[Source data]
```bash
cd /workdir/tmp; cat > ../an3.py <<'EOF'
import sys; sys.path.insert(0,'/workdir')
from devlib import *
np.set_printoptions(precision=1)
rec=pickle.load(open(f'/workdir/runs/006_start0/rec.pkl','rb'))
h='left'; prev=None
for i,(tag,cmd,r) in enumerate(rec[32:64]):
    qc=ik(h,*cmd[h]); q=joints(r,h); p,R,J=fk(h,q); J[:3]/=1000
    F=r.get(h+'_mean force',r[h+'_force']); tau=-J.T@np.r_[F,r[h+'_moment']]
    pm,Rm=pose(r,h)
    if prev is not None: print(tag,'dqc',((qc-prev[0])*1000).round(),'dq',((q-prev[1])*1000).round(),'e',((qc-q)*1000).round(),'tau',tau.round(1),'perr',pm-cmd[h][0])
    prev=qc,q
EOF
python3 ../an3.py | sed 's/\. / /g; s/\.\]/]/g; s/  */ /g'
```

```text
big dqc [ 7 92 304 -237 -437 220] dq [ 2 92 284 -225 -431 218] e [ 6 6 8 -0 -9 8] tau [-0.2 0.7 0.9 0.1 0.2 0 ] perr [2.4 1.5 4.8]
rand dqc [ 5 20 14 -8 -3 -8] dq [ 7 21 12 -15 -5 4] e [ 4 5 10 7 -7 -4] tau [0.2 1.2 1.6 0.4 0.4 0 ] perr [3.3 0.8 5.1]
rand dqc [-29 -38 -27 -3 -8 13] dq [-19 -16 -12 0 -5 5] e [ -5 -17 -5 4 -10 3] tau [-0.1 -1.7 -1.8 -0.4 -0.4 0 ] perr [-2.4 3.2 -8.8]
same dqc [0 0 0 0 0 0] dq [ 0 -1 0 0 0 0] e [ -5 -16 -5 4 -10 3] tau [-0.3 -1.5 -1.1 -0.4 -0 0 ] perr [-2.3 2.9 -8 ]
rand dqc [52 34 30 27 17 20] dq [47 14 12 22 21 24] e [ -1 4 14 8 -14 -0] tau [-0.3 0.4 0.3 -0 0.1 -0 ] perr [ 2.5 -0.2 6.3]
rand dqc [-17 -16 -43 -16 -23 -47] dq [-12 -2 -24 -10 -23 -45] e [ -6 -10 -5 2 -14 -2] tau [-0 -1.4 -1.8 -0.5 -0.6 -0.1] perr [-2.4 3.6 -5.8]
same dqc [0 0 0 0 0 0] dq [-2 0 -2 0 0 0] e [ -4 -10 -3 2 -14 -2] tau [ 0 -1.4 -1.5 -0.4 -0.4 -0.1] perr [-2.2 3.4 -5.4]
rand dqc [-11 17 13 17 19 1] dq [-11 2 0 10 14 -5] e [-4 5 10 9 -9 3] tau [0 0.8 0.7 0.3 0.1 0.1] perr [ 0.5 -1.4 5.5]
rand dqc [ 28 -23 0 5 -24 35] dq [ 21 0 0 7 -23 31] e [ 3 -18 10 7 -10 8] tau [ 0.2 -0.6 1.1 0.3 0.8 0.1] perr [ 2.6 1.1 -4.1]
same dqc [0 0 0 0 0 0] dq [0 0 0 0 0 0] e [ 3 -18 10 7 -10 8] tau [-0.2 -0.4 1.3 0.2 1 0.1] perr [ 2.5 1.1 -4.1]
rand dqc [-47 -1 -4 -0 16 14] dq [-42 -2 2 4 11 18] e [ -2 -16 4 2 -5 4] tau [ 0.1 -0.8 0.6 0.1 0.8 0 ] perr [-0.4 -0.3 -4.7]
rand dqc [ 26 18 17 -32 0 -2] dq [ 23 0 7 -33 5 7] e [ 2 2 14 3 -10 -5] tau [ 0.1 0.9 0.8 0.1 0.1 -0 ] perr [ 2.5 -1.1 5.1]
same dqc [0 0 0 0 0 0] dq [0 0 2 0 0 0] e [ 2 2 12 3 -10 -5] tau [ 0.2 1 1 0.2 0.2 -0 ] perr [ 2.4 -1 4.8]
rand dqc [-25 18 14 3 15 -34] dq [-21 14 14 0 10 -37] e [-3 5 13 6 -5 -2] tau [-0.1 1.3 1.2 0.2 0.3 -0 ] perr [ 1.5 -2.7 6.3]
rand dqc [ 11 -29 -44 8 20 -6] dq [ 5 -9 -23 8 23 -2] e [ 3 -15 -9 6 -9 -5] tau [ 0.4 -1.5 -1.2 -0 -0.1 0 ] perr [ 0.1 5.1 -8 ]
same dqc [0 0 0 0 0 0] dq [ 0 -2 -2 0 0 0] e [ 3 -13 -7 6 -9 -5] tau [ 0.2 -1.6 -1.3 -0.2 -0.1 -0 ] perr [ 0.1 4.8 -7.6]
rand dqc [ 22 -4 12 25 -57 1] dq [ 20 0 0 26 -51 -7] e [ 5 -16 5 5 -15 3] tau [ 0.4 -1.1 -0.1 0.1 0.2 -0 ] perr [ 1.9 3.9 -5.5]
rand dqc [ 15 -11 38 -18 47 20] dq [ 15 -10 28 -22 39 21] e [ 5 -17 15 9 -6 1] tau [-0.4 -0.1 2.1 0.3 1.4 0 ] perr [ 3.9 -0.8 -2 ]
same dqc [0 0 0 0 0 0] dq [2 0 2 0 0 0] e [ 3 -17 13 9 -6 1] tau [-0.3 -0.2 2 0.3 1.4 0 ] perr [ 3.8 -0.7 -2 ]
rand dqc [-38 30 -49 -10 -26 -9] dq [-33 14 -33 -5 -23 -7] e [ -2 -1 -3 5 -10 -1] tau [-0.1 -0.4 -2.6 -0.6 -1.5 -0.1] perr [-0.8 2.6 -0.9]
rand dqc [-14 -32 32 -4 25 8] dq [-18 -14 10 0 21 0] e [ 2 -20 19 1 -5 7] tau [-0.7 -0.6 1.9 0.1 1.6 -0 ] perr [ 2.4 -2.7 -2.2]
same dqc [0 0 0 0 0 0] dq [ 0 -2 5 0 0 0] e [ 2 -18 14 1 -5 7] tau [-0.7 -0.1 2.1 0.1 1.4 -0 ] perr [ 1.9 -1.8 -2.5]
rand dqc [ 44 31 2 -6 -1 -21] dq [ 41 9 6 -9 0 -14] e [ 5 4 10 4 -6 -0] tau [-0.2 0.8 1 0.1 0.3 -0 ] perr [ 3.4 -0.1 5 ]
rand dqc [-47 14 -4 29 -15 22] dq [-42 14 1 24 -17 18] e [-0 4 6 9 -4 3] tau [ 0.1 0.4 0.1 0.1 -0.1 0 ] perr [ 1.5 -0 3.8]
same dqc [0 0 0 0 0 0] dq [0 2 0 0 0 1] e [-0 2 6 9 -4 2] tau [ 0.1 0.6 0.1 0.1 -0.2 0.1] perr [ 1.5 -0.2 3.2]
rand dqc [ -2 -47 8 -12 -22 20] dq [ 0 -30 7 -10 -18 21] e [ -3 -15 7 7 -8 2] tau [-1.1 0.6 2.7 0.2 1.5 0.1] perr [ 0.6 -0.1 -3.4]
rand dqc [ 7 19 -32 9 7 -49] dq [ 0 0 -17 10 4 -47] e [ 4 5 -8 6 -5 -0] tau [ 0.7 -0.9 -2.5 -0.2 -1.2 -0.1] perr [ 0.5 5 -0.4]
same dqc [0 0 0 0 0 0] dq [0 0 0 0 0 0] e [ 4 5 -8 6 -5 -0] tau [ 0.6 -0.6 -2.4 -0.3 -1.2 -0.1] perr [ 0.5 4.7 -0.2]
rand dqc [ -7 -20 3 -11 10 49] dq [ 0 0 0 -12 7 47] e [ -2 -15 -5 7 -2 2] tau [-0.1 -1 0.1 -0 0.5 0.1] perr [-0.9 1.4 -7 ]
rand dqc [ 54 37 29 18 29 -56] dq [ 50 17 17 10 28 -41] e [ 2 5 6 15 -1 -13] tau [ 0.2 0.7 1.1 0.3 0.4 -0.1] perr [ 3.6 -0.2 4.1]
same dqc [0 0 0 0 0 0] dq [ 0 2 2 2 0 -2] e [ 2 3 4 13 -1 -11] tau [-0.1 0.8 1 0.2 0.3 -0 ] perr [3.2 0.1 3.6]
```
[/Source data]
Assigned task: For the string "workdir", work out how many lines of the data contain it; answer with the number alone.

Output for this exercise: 3